Why it matters: The city struggles to hold repeat road offenders accountable, so online ticket tipsters are stepping up.
The big picture: Drivers owed nearly $1.3 billion in traffic fines and penalties to the District last year, per a Washington Post report.
- Enforcement is difficult, even with the city's new "scofflaw" towing and booting initiative that targets cars with multiple infractions.
- The vehicles must be parked on public D.C. streets to get the boot — private property and anywhere outside the District is off limits — and officials can't suspend Virginia or Maryland licenses, even if drivers rack up enormous fines.

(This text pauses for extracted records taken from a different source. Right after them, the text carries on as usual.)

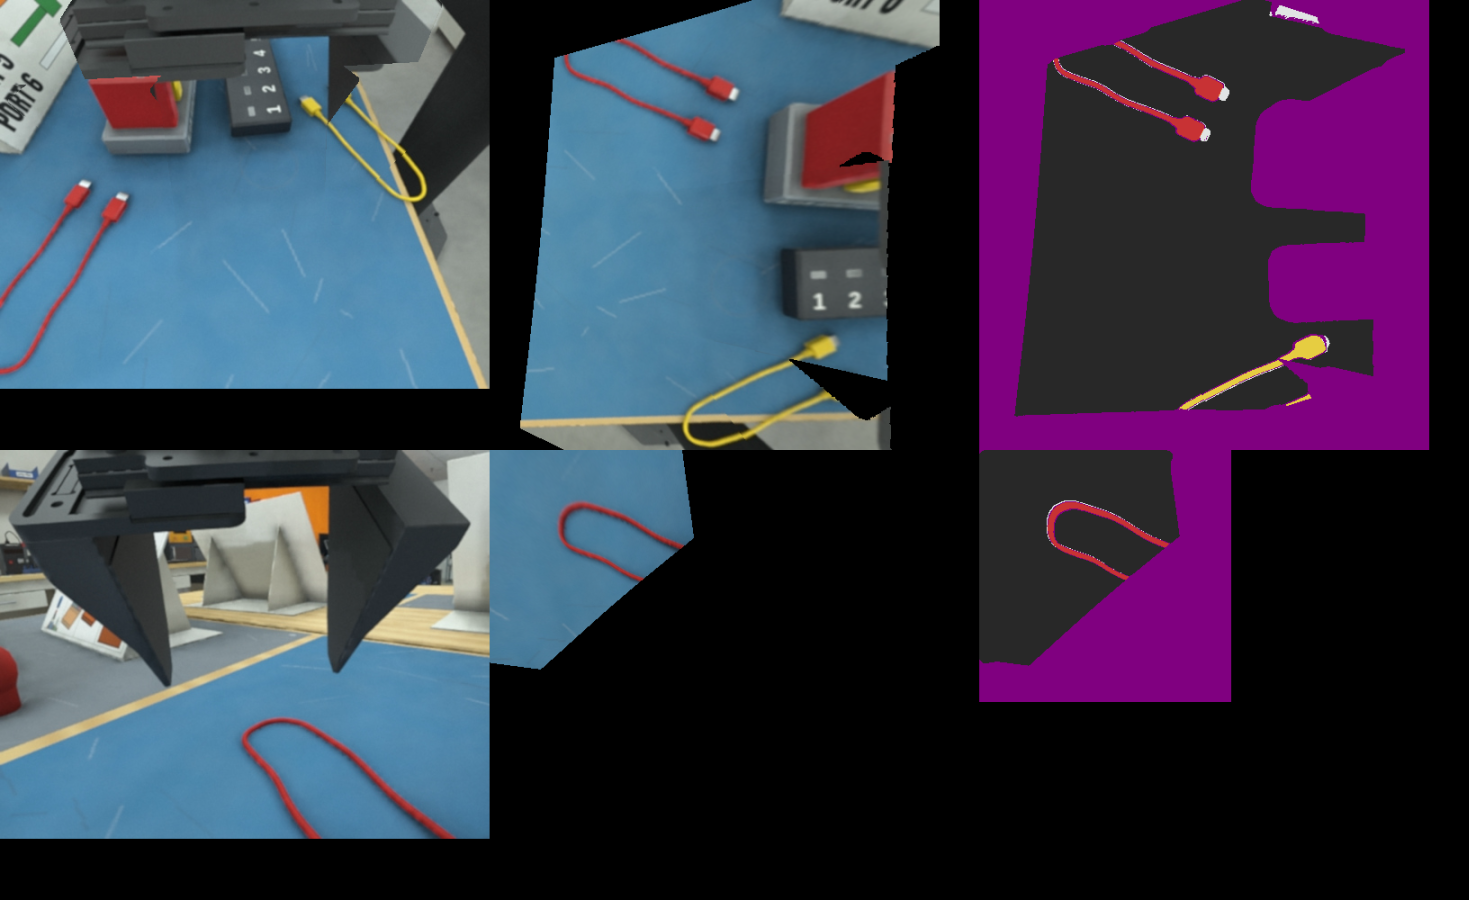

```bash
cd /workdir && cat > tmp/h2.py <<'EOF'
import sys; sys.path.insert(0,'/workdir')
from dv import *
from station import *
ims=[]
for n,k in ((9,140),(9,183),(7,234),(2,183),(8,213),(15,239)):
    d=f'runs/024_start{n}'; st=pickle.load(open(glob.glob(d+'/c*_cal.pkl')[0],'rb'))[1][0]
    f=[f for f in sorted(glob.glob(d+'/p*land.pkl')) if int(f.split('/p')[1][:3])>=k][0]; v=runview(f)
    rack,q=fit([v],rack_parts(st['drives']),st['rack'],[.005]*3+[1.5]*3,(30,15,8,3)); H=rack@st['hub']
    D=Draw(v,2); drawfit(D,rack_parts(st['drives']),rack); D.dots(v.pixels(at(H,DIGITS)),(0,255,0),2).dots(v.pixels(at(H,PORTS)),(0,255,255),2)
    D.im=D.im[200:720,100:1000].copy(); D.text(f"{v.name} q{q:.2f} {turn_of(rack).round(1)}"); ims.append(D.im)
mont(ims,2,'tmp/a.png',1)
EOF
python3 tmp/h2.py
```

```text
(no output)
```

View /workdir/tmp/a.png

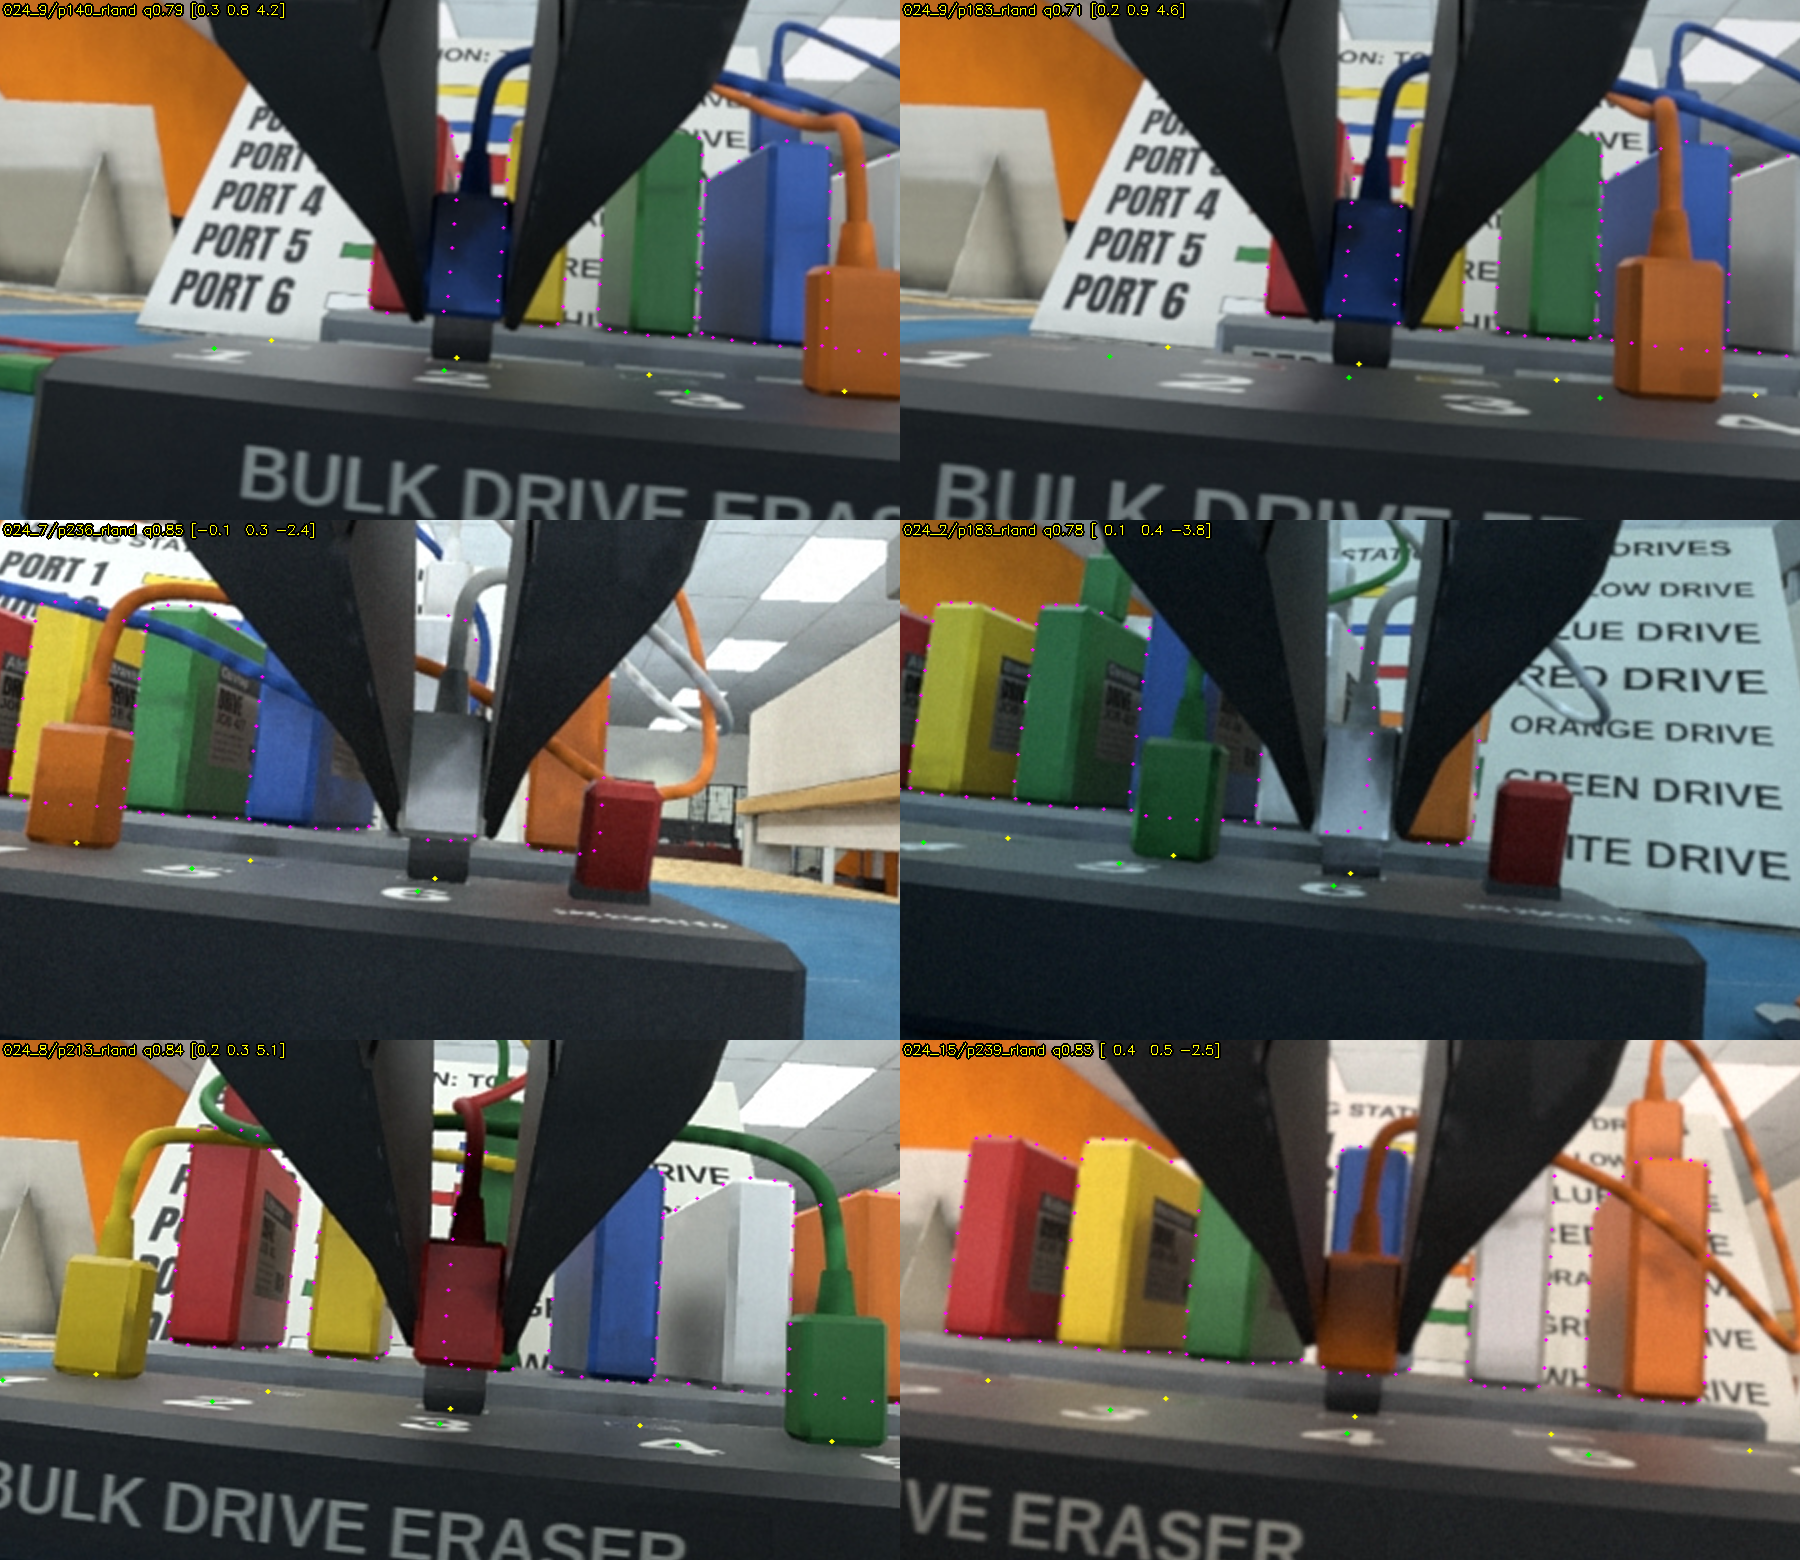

Zoom in: Entire X accounts are dedicated to ticket tattling. Take @NavyYardParking, which calls out cars for parking illegally and shares egregious rundowns of citations.
- The account tags government agencies like the DC Department of Public Works, police and/or 311 to get authorities involved.
Spot a fake, expired or dubious tag? Another internet sleuth, @FakeTagsDC, shares photos from tipsters — oh, look, a hand-drawn "license plate" — often alongside a lengthy list of infractions.
Flashback: OurStreets, a mobile app that launched in 2019, aimed to streamline the tipster process by allowing users to report by-the-minute infractions to city agencies, but the company shuttered during the pandemic.
How it works: Anyone can ticket tattle. The Department of Motor Vehicles website is like Shazam for traffic violations — just enter a license plate number and, bam! Nearly $8,000 in unpaid fines!
The intrigue: City records can reveal VIP violations.
- Axios scoured hundreds of cars with low plate numbers — single or triple-digit plates bestowed by the mayor or D.C. City Council — and found they racked up at least $38,000 in speeding and parking fines over the past several years.
Reality check: The city still makes big bucks on tickets — one speed camera alone generated $3.8 million over the first half of the year.
Meanwhile, some say the traps are unfair, especially in poorer neighborhoods.